The pope made his apology in a pow wow circle, a covered ring surrounding an open space used for traditional dancing and drumming circles. Around it were teepees, campfires, and booths labeled “Mental Health and Cultural Support.”

Francis, who arrived at the event being pushed in a wheelchair, added that his remarks were intended for “every Native community and person” and said that a feeling of “shame” had lingered since he apologized to representatives of Indigenous people in April at the Vatican.

He said he was “deeply sorry” — a remark that triggered applause and approving shouts — for the ways in which “many Christians supported the colonizing mentality of the powers that oppressed the Indigenous peoples.”

“I am sorry,” he continued. “I ask forgiveness, in particular, for the ways in which many members of the church and of religious communities cooperated, not least through their indifference, in projects of cultural destruction and forced assimilation promoted by the governments of that time, which culminated in the system of residential schools.”

Those schools separated children from parents; inflicted physical, sexual and mental abuse; erased languages; and used Christianity as a weapon to break the cultures, and communities, of Indigenous people. Christian churches operated most of the schools for the government with Catholic orders responsible for running 60 to 70 percent of the roughly 130 schools, where thousands of children died.

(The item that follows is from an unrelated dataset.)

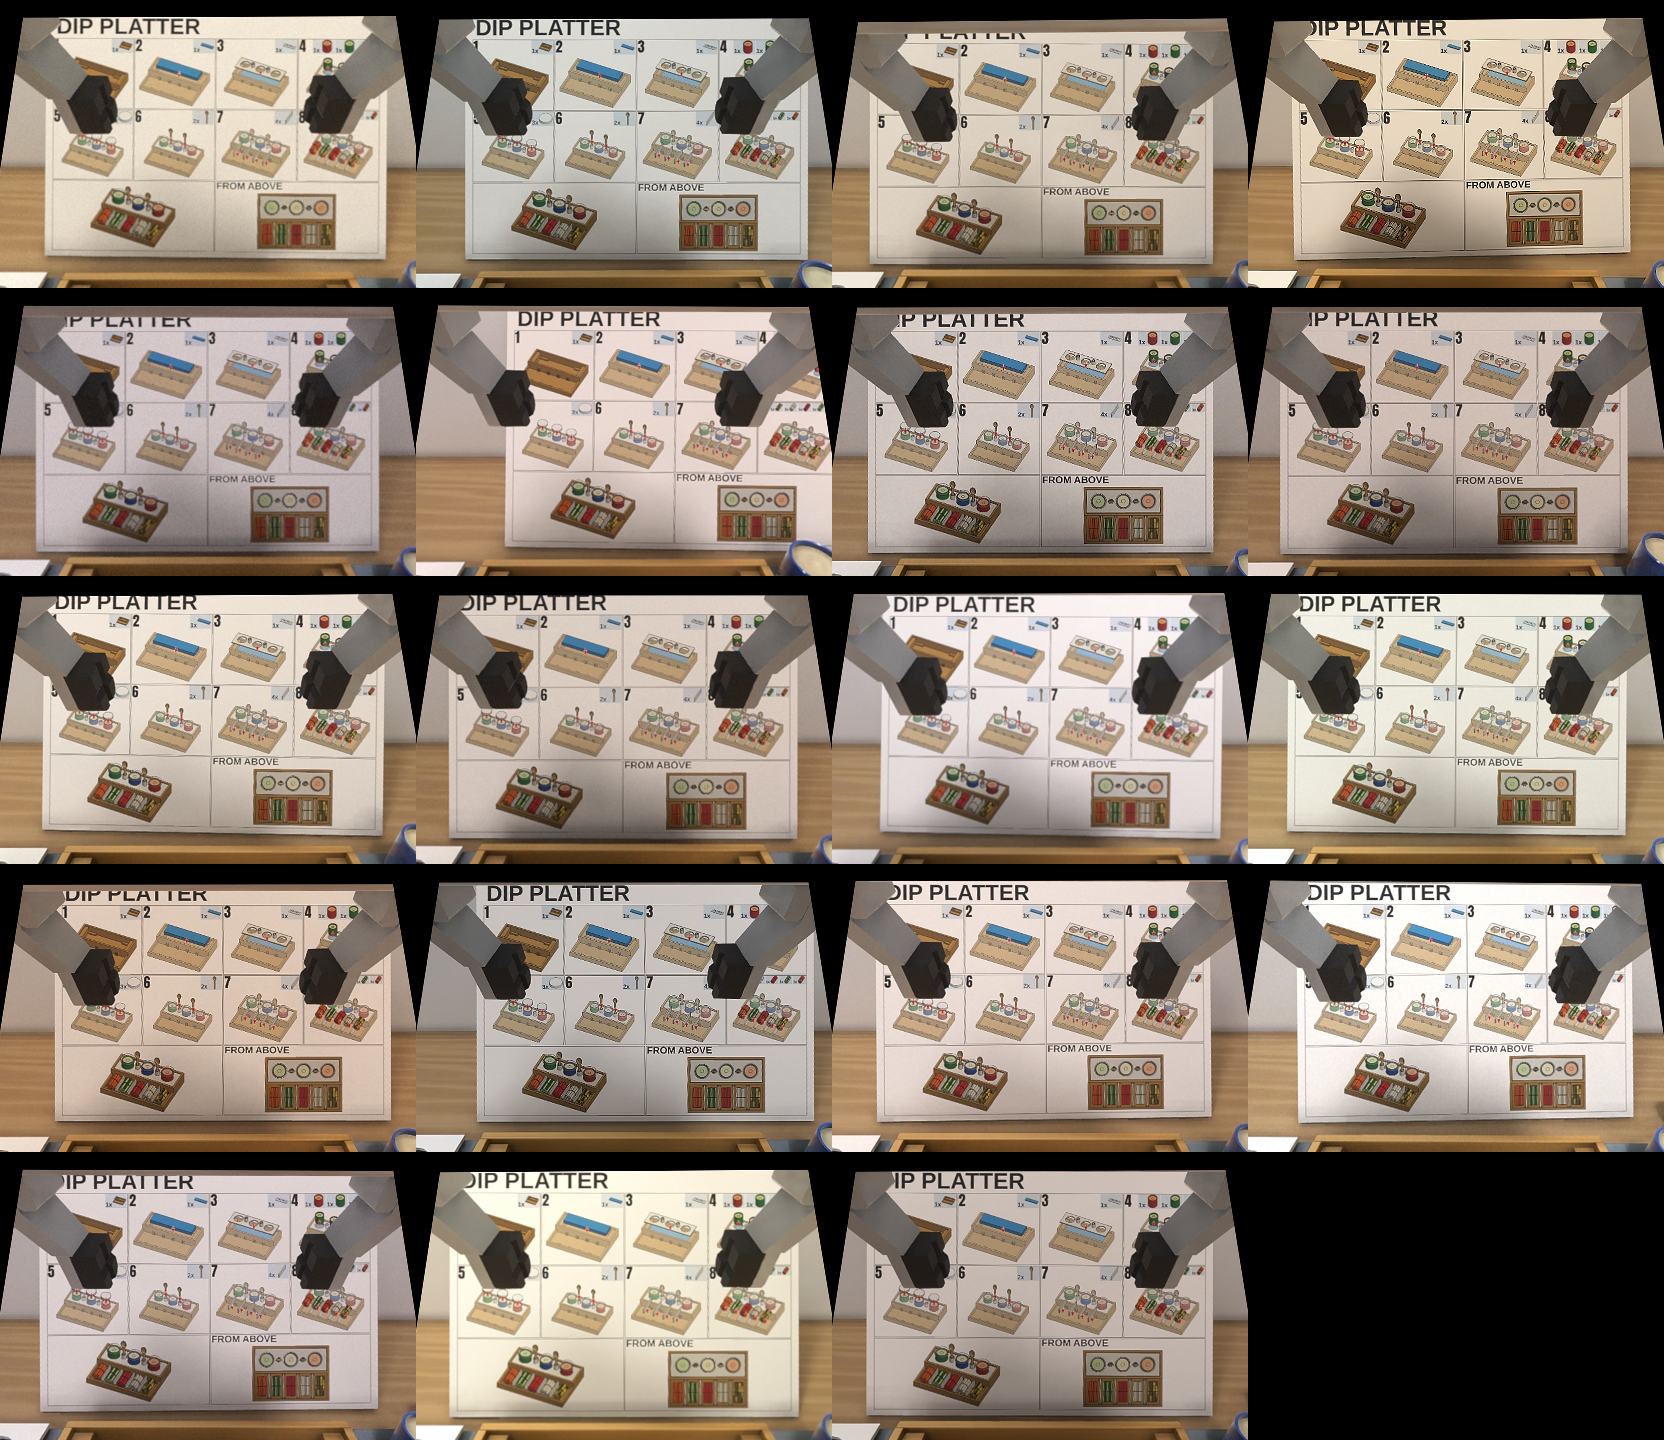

Francis said it was “right to remember” on the site of such traumas, even at the risk of opening old wounds.

“It is necessary to remember how the policies of assimilation and enfranchisement, which also included the residential school system, were devastating for the people of these lands,” he said, adding, “I thank you for making me appreciate this.”

He called the abuses often carried out with missionary zeal, a “disastrous error” that eroded the people, their culture and values.

Francis also said that “begging pardon is not the end of the matter,” adding that he “fully” agreed with skeptics who wanted actions. And he said that he hoped for further investigations and that “concrete ways” could be found to help survivors begin a path toward healing and reconciliation.

After delivering his speech, which he offered in Spanish and which was translated into English, Chief Wilton Littlechild of the Ermineskin Cree Nation, who had introduced the pope, fitted him with a headdress, its white feathers standing over his white robes. The crowd erupted in applause.

When Francis had finished his remarks, many who had listened said they were satisfied with his apology.

“It was genuine and it was good,” said Cam Bird, 42, a residential school survivor from Little Red River reserve in Saskatchewan. “He believes us.”

But others were still taking stock of what had just happened after so many generations of devastation and trauma.

“I haven’t really digested it yet,” said Barb Morin, 64, from Île-à-la-Crosse, Saskatchewan, whose parents suffered in residential schools and who wore a shirt reading “Residential School Survivors Never Forgotten.” “I’m having a really hard time internalizing this right now.”